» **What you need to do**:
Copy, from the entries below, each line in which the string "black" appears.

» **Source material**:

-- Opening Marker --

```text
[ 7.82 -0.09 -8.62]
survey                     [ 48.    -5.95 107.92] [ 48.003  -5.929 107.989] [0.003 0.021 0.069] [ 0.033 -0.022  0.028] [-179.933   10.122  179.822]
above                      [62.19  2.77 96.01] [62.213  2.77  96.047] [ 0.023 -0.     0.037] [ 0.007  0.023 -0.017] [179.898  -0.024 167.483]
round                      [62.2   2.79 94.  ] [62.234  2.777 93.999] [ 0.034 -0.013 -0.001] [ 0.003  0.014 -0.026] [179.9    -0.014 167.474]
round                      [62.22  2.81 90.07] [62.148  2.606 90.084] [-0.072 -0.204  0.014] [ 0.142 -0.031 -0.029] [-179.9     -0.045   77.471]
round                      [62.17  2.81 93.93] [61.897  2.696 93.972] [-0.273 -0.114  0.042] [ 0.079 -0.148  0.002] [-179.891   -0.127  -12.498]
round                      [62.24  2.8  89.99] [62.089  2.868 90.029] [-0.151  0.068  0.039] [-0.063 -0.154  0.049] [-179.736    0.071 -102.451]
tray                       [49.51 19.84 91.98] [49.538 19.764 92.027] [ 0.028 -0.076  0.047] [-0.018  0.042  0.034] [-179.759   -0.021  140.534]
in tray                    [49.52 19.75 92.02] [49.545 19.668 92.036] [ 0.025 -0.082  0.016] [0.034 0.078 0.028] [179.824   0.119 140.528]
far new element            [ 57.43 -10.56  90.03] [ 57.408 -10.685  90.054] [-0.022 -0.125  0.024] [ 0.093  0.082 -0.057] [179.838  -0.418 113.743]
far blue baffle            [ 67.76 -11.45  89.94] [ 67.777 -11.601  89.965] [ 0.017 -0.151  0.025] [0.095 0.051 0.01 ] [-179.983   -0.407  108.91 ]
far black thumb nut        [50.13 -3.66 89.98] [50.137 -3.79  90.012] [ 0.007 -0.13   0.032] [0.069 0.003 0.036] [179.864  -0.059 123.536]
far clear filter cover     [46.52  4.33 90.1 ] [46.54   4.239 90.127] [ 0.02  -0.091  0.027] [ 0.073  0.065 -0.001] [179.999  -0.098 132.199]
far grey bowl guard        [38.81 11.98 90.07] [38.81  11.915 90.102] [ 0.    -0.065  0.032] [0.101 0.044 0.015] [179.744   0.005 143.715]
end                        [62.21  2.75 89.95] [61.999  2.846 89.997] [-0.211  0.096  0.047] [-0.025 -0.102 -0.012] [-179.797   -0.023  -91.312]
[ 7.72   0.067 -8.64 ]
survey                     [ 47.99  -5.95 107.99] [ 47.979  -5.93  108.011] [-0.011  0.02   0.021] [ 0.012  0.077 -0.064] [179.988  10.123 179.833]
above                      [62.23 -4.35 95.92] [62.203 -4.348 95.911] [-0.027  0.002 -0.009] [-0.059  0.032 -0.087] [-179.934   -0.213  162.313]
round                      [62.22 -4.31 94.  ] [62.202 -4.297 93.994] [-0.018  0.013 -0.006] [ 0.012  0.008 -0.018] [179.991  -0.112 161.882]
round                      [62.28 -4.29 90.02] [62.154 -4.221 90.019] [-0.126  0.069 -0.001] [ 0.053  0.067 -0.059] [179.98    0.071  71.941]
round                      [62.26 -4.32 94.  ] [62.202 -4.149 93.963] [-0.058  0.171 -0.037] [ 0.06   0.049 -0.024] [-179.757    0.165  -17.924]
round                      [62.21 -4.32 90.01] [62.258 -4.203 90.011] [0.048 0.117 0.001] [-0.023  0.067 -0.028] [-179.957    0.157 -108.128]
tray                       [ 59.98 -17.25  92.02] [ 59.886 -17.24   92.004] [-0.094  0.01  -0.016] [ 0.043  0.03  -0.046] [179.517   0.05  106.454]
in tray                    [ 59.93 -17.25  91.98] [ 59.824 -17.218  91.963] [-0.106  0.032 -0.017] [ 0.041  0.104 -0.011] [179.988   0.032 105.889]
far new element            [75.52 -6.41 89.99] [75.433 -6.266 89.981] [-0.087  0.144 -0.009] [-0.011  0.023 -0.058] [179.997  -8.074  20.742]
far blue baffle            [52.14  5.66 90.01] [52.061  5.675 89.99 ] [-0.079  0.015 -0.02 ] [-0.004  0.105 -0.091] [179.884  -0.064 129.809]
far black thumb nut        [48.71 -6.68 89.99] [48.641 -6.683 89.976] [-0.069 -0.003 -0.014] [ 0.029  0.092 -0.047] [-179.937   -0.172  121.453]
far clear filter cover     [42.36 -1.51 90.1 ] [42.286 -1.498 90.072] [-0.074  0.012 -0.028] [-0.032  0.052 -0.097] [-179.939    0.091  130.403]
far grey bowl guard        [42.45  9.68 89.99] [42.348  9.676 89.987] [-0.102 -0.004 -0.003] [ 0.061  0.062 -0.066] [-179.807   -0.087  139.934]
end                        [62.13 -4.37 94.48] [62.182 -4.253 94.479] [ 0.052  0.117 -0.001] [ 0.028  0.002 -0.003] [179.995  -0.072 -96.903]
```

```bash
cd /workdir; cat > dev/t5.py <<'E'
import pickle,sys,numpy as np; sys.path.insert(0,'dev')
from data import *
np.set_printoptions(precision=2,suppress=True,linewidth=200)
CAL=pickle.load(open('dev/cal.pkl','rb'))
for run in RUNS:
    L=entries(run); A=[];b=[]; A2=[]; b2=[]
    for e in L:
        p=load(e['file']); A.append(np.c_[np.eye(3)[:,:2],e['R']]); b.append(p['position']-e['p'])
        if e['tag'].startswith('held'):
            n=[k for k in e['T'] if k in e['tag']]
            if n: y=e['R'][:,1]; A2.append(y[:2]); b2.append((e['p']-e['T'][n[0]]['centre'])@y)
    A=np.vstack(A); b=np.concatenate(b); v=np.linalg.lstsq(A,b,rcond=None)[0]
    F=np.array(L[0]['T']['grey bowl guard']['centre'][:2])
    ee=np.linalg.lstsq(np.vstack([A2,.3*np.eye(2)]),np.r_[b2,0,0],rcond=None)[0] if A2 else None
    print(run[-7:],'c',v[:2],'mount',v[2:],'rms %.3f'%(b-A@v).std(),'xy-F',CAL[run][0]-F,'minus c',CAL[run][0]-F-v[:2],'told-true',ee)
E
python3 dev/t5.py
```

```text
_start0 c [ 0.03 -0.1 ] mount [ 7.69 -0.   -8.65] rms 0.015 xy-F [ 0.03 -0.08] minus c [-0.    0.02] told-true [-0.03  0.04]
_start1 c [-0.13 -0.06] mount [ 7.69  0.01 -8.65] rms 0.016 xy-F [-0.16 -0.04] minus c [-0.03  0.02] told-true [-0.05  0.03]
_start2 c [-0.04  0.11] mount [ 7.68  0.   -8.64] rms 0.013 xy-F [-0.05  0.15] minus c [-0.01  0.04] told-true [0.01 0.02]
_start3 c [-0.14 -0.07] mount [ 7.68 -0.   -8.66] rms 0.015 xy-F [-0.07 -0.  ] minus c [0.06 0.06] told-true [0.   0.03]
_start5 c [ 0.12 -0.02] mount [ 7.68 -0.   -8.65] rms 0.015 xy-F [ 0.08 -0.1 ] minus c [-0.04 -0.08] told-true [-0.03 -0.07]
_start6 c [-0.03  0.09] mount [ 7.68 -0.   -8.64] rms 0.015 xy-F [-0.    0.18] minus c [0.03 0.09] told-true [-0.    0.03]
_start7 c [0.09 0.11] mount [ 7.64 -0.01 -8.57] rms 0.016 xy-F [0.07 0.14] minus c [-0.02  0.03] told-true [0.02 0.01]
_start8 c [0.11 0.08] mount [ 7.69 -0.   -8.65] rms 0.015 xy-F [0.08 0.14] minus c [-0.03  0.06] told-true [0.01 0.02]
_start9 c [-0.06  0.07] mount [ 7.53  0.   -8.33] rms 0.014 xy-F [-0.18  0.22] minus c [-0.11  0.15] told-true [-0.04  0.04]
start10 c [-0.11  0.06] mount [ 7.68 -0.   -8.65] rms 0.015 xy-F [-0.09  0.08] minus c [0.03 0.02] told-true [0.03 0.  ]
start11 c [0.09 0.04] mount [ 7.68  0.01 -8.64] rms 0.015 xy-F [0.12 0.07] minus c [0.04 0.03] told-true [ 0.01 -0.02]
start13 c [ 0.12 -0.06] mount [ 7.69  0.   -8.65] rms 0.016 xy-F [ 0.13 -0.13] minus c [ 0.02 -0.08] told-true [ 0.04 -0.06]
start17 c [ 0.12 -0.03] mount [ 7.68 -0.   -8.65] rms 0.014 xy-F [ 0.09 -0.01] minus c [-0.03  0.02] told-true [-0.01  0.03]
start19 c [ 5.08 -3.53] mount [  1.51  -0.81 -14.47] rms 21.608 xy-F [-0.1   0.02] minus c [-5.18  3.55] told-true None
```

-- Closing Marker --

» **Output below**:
far black thumb nut        [50.13 -3.66 89.98] [50.137 -3.79  90.012] [ 0.007 -0.13   0.032] [0.069 0.003 0.036] [179.864  -0.059 123.536]
far black thumb nut        [48.71 -6.68 89.99] [48.641 -6.683 89.976] [-0.069 -0.003 -0.014] [ 0.029  0.092 -0.047] [-179.937   -0.172  121.453]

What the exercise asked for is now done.